In normal times, I would have seamlessly slipped back into rural existence, picking up rhythms and routines exactly as I had left them six months before. I would not have given the slightest thought to the world I had just left behind, the reality of which faded away the closer we got to our alternate home. This year though, in a Covid-transformed universe with no work and no routine to resume, I was in reflection mode.

The national responses to the pandemic in Italy versus the United States were in stark contrast. Starting in early March, Italy, a federation of twenty regions, went into a severe lockdown for almost three months. Apart from authorized workers, all Italians were obliged to stay home and not venture more than two hundred twenty yards from their residences except to buy groceries. Heavy fines were imposed for violations. Such draconian measures paid off with the rapid flattening of the contagion curve, the orderly reopening of the economy, and the return to normal life, which began in May. In America, the absence of a national policy at the federal level obliged the individual states, many with opposing attitudes to the virus, to respond separately with mixed and chaotic results.

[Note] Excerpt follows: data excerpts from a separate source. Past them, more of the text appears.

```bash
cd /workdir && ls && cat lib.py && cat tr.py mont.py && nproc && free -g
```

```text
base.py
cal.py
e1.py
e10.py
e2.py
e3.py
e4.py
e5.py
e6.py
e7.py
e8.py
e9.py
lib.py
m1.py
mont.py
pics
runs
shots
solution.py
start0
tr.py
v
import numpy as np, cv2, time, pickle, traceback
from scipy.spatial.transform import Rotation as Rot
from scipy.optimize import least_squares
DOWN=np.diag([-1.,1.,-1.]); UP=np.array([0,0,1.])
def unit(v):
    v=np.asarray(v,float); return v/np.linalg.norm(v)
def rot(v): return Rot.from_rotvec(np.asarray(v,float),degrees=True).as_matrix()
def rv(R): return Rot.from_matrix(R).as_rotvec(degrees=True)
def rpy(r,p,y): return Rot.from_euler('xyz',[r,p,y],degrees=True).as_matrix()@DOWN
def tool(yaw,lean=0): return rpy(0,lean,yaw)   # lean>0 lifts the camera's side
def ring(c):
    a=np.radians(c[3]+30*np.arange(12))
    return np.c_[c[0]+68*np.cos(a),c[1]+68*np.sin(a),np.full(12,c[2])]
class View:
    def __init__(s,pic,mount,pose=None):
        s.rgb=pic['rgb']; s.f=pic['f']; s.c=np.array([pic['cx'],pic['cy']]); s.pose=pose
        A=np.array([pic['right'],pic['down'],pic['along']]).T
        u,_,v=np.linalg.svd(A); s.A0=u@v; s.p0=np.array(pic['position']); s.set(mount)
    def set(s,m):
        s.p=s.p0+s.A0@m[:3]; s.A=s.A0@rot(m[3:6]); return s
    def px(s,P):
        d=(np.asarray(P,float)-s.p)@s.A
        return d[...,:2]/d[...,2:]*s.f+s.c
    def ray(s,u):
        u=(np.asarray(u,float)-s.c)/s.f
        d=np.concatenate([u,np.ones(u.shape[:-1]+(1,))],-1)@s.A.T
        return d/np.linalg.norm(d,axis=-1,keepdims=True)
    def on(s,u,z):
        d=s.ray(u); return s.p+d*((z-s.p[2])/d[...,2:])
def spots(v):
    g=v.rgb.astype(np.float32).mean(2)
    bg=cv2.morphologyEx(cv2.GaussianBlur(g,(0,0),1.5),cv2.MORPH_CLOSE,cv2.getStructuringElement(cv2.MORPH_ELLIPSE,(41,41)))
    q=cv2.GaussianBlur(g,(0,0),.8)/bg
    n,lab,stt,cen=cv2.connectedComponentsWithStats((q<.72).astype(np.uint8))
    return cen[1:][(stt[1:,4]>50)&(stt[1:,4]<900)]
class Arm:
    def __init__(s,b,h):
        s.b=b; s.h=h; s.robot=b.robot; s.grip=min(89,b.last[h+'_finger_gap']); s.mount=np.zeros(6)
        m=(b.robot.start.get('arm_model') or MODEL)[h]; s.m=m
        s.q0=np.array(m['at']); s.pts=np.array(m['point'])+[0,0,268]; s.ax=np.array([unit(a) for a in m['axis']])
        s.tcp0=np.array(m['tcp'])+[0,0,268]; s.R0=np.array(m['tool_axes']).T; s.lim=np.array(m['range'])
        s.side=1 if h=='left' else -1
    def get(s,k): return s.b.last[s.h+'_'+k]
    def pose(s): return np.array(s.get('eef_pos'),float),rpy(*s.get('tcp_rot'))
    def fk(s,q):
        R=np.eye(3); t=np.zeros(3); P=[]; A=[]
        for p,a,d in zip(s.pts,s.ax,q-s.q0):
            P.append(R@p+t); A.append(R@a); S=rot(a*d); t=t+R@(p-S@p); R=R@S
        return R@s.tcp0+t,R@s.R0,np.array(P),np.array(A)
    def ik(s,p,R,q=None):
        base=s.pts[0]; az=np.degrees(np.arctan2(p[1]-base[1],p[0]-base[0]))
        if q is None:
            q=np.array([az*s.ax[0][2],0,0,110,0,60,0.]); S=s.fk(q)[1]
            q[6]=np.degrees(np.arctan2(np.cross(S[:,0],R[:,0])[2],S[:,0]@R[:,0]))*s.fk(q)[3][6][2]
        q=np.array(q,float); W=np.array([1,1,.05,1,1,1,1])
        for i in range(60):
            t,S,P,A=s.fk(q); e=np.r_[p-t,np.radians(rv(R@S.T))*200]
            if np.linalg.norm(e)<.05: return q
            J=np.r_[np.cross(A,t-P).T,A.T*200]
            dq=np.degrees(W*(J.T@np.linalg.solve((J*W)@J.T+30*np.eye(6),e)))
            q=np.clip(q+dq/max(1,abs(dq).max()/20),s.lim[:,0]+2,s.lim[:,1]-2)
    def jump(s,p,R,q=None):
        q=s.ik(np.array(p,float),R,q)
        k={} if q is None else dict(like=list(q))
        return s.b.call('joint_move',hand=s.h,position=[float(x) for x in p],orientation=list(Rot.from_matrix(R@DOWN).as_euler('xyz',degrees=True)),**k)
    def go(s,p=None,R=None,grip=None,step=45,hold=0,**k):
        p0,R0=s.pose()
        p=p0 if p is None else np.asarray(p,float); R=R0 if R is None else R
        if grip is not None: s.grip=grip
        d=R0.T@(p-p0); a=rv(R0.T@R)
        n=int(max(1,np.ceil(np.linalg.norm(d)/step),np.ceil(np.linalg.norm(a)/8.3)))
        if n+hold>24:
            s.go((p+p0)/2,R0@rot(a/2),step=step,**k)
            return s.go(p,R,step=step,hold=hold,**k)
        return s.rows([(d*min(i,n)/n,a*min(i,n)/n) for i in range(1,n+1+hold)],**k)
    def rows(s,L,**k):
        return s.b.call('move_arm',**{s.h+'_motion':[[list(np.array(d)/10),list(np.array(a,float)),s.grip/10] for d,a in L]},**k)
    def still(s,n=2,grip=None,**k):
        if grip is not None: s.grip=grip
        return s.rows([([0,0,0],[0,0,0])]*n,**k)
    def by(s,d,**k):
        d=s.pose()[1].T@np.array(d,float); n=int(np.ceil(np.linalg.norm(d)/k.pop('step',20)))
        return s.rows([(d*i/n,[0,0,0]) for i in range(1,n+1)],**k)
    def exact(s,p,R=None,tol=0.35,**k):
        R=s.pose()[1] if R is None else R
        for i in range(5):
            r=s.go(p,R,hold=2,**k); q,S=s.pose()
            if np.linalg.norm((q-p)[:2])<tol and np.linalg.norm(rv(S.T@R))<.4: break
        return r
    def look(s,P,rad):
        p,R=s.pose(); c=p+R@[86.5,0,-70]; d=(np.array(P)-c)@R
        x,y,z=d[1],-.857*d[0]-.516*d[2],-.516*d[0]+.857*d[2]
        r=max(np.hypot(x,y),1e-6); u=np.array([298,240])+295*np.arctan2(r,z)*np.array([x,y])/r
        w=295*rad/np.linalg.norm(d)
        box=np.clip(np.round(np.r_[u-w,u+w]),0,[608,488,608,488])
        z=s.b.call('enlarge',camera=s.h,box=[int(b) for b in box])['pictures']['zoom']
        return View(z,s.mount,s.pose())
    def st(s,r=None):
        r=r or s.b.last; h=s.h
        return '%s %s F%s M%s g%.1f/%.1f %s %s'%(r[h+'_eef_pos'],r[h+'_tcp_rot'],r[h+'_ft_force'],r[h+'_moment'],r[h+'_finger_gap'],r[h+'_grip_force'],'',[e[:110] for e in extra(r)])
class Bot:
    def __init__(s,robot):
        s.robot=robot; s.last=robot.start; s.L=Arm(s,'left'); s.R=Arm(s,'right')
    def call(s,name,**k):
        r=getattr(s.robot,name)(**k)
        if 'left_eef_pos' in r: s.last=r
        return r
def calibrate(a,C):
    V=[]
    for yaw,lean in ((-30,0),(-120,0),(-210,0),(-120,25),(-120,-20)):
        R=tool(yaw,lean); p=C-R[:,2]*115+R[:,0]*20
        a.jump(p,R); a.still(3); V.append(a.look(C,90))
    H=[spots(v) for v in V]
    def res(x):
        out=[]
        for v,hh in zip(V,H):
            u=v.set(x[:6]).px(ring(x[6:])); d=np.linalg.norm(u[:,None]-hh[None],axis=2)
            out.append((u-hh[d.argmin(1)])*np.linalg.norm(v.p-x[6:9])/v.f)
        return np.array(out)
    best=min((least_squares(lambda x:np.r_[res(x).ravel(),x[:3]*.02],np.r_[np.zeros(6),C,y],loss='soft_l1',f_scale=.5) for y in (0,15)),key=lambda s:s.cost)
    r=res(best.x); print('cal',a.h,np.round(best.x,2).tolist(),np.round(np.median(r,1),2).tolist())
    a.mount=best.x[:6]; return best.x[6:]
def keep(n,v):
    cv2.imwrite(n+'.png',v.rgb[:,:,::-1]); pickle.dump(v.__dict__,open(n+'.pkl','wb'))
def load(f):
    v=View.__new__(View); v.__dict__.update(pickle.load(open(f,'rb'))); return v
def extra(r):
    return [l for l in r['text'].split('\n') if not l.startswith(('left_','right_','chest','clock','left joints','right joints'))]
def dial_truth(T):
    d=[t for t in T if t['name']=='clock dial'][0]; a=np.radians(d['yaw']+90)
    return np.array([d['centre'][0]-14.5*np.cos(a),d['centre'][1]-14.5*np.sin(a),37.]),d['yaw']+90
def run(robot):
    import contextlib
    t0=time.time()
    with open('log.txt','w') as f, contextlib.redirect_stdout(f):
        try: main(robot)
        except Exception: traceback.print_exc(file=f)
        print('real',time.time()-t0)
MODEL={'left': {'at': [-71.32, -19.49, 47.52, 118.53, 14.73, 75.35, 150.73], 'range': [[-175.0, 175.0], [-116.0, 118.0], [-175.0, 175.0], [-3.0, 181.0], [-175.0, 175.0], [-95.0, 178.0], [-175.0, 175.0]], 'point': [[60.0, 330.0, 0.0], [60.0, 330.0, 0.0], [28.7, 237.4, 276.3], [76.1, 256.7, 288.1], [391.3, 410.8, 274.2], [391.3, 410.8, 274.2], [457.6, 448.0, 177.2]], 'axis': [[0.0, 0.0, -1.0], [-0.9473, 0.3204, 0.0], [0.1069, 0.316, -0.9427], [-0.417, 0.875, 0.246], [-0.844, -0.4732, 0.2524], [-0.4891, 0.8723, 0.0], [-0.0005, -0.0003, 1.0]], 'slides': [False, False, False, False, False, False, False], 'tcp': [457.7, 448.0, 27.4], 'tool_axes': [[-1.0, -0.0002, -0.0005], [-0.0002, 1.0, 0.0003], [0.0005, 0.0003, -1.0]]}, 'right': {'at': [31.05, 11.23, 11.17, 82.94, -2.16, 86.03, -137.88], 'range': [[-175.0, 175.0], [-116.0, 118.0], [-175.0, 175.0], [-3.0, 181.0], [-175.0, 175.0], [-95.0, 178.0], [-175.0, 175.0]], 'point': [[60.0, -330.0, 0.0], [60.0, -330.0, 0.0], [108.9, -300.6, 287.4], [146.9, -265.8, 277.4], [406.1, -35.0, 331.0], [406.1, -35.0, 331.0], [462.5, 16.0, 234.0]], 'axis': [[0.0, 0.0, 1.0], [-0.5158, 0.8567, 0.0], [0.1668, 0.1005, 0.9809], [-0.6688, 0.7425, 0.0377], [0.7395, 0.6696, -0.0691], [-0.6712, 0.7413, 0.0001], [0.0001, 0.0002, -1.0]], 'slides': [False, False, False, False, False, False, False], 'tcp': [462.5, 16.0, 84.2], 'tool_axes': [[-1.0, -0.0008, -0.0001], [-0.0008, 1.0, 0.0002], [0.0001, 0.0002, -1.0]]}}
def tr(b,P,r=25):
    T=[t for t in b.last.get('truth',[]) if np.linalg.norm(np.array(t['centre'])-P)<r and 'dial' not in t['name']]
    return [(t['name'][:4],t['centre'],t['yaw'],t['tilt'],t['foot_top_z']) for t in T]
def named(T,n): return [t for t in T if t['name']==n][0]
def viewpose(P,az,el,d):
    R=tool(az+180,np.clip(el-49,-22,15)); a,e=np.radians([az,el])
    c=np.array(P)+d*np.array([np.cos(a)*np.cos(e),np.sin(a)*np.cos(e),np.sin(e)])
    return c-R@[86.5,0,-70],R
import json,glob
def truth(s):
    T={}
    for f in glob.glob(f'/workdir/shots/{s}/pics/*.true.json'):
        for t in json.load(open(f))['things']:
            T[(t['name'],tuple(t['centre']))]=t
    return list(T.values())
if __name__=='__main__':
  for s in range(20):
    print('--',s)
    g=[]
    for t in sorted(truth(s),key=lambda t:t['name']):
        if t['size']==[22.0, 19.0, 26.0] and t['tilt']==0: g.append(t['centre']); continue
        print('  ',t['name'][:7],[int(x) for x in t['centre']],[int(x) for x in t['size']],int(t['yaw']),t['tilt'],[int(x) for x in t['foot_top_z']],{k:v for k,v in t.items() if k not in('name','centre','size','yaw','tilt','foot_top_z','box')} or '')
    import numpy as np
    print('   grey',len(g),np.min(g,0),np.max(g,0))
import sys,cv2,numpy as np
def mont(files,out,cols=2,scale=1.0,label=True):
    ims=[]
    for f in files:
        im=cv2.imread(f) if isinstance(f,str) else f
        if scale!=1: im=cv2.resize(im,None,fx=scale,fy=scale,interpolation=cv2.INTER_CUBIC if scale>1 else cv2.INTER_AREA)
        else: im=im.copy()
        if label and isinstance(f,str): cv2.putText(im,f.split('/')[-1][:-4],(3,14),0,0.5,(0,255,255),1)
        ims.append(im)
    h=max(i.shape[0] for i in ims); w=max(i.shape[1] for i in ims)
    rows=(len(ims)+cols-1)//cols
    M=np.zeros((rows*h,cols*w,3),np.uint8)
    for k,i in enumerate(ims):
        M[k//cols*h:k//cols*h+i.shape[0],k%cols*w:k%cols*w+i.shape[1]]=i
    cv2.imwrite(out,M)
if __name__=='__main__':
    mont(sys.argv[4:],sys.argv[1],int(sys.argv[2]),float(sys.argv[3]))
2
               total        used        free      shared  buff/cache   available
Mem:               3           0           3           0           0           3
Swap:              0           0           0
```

I felt really good to be a New Yorker in that moment, but I suffered for my country as a whole. I found myself thinking a lot about the differences between American and Italian cultures. I became a more sensitive observer of the world around me, anxious for examples to illustrate the divergent approaches to life’s events and challenges.

M. Insalaco, “New Vineyard from the Pieve di Piana,” oil on canvas, 18 cm x 19 cm, 2020. Students painting during a class in Murlo, Tuscany.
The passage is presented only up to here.